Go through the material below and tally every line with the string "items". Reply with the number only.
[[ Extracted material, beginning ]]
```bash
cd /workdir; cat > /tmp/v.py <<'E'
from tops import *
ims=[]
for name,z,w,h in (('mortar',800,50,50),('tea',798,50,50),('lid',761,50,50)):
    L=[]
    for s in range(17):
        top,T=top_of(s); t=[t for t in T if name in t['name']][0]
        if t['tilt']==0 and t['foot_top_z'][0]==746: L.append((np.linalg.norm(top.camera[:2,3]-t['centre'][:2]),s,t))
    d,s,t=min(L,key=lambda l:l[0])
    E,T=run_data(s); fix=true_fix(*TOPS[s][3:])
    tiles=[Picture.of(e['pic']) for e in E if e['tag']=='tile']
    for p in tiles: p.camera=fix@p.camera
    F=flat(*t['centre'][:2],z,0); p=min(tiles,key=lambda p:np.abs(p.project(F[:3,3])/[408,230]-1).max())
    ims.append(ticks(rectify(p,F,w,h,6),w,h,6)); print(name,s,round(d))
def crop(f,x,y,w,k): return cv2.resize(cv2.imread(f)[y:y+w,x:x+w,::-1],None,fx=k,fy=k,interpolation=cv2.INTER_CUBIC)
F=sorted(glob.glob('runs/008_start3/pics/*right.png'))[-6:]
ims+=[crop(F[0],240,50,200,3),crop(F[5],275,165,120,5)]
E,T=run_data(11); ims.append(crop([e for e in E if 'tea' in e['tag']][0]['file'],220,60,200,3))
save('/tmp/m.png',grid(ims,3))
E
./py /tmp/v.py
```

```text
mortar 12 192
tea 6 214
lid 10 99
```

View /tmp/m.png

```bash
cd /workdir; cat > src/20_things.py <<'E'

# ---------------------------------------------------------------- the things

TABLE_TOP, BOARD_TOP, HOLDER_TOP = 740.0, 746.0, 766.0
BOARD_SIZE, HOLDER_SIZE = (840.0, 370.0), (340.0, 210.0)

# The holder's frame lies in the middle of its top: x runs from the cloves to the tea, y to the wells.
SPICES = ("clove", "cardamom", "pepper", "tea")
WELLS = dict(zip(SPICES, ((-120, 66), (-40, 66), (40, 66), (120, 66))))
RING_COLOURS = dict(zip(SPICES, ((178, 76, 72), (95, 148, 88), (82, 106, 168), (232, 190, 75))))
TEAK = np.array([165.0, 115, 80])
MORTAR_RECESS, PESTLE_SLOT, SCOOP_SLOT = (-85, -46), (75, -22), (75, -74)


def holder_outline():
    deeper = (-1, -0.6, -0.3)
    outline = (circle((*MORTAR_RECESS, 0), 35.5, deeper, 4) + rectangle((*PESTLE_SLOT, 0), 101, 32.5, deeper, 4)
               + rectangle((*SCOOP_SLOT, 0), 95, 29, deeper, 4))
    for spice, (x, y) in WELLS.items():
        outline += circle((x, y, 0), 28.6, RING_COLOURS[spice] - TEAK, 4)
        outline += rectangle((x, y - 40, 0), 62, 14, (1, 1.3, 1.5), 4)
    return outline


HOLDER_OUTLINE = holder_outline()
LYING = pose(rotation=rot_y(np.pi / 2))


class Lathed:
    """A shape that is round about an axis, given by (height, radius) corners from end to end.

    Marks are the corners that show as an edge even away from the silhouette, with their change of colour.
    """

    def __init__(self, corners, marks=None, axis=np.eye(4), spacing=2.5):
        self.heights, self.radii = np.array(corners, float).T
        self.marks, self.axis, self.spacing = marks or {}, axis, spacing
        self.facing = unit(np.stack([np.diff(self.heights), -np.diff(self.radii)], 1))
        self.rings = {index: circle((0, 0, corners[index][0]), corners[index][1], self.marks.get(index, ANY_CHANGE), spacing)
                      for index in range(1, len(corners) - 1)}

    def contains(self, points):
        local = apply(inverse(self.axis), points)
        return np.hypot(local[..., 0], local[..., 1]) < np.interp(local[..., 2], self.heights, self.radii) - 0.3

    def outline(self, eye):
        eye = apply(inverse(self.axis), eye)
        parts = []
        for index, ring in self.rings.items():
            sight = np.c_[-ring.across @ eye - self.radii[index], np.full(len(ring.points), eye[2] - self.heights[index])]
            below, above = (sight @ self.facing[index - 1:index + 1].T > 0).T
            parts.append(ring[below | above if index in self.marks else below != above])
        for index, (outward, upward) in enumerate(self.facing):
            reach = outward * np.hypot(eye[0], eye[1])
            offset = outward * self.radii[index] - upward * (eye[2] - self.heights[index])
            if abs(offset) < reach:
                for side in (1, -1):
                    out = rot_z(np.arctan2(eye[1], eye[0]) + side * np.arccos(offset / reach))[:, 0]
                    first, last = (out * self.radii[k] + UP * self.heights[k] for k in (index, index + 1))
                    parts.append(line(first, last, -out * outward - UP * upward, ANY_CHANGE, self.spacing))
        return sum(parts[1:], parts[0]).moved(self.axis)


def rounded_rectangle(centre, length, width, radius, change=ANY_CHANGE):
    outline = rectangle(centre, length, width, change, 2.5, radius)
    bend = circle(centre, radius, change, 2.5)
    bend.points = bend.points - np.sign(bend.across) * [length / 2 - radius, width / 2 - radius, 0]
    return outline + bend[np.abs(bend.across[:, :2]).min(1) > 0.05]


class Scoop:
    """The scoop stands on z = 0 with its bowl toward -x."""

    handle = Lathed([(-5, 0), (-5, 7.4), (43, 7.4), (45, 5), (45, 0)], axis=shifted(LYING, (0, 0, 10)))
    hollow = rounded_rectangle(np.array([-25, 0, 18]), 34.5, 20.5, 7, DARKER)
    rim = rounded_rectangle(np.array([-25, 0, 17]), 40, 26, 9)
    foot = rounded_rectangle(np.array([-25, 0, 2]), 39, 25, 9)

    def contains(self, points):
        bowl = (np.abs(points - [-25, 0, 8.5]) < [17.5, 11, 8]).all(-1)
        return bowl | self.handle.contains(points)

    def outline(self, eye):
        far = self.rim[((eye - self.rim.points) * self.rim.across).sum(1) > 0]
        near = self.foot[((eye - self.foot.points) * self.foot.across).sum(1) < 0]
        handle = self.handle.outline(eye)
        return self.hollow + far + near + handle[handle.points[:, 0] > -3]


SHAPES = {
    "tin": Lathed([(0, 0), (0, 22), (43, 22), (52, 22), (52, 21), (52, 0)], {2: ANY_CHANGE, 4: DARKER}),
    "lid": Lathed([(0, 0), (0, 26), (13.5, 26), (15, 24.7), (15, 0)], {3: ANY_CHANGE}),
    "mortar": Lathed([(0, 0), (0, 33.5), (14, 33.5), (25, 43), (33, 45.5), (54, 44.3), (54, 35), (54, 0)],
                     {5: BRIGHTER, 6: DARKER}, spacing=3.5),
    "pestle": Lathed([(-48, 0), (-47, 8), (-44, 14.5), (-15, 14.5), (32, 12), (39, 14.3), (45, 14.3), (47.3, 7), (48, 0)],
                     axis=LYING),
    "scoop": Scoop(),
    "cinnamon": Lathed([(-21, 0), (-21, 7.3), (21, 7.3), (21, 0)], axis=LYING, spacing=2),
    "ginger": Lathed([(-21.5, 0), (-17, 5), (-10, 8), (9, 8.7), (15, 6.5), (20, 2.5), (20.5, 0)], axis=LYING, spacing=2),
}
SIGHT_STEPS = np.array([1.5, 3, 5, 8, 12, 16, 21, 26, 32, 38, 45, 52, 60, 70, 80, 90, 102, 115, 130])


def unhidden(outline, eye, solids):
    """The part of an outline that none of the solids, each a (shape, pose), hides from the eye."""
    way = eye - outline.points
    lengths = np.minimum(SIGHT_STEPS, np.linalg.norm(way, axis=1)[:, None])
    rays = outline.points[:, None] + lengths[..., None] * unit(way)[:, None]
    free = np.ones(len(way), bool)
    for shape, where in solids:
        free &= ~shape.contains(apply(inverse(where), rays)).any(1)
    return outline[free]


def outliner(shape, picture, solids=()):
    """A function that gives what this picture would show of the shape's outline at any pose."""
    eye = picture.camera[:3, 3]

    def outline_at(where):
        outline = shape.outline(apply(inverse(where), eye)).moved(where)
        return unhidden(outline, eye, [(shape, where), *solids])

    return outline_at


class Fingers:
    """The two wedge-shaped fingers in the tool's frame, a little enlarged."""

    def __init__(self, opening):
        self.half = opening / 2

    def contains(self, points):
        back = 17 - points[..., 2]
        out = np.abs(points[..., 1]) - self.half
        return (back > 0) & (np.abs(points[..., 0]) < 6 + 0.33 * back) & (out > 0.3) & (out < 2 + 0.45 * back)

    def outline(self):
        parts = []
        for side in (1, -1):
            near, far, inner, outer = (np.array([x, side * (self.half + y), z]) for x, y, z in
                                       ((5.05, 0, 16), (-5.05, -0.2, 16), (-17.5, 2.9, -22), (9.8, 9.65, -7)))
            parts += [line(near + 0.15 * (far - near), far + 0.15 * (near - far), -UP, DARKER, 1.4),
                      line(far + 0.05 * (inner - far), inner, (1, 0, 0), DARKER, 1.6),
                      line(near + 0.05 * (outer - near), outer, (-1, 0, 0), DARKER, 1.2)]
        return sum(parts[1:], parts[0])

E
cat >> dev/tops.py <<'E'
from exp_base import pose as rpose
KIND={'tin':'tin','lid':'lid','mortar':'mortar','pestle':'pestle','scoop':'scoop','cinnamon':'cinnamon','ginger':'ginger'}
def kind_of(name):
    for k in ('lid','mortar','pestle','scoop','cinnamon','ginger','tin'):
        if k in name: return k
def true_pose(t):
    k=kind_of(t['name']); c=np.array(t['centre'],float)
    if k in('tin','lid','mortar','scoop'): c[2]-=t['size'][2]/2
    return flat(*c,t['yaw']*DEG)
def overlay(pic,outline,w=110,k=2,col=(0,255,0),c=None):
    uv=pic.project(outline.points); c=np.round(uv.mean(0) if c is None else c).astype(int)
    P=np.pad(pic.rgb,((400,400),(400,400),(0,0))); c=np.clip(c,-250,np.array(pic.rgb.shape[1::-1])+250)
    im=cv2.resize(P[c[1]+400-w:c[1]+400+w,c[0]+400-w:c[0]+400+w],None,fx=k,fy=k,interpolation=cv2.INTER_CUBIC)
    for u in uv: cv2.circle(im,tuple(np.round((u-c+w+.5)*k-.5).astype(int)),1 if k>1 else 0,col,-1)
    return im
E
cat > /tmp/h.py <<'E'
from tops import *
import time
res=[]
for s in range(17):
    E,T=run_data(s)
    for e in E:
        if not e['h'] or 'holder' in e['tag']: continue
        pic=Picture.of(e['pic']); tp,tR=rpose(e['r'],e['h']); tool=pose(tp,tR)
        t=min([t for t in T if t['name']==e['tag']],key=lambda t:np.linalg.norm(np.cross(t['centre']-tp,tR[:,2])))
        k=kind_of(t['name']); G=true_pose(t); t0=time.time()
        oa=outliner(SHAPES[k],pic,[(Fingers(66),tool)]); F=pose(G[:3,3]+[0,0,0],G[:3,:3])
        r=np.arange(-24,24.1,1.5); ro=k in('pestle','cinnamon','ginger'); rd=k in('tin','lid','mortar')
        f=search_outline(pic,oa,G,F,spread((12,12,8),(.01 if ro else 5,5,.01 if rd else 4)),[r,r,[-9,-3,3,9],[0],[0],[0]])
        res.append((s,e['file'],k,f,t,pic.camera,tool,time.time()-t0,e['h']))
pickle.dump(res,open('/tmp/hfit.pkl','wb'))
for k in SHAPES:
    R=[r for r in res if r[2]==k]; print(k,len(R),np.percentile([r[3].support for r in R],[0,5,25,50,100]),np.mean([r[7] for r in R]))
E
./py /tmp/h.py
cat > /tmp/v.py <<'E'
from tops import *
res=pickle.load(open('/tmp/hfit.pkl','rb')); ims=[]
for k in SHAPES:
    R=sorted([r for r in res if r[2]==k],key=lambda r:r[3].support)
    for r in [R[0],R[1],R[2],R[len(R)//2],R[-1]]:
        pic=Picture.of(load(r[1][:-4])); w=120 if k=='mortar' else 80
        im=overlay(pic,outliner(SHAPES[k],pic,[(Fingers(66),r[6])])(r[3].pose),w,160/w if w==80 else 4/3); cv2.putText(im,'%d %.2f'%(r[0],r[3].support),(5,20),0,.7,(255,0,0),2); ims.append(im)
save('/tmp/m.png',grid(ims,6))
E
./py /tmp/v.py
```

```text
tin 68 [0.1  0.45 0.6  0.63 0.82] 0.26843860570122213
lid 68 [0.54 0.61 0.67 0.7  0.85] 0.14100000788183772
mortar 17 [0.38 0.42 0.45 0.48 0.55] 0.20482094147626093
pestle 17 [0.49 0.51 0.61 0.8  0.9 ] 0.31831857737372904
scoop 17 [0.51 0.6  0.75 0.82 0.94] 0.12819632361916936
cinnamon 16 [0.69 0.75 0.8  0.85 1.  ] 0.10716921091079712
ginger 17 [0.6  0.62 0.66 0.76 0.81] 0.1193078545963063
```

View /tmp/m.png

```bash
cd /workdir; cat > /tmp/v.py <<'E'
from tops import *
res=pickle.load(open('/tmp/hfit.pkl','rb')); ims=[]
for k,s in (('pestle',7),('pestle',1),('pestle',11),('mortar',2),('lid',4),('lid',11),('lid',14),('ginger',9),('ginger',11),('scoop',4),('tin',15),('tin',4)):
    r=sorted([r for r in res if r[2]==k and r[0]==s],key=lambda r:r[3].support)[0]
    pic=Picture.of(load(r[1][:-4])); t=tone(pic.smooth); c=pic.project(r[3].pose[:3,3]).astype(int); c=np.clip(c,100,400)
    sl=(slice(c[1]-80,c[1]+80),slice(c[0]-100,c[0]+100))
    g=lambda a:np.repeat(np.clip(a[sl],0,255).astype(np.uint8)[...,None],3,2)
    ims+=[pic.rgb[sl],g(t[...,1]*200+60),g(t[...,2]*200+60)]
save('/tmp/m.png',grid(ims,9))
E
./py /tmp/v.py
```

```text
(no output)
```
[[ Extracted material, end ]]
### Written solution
2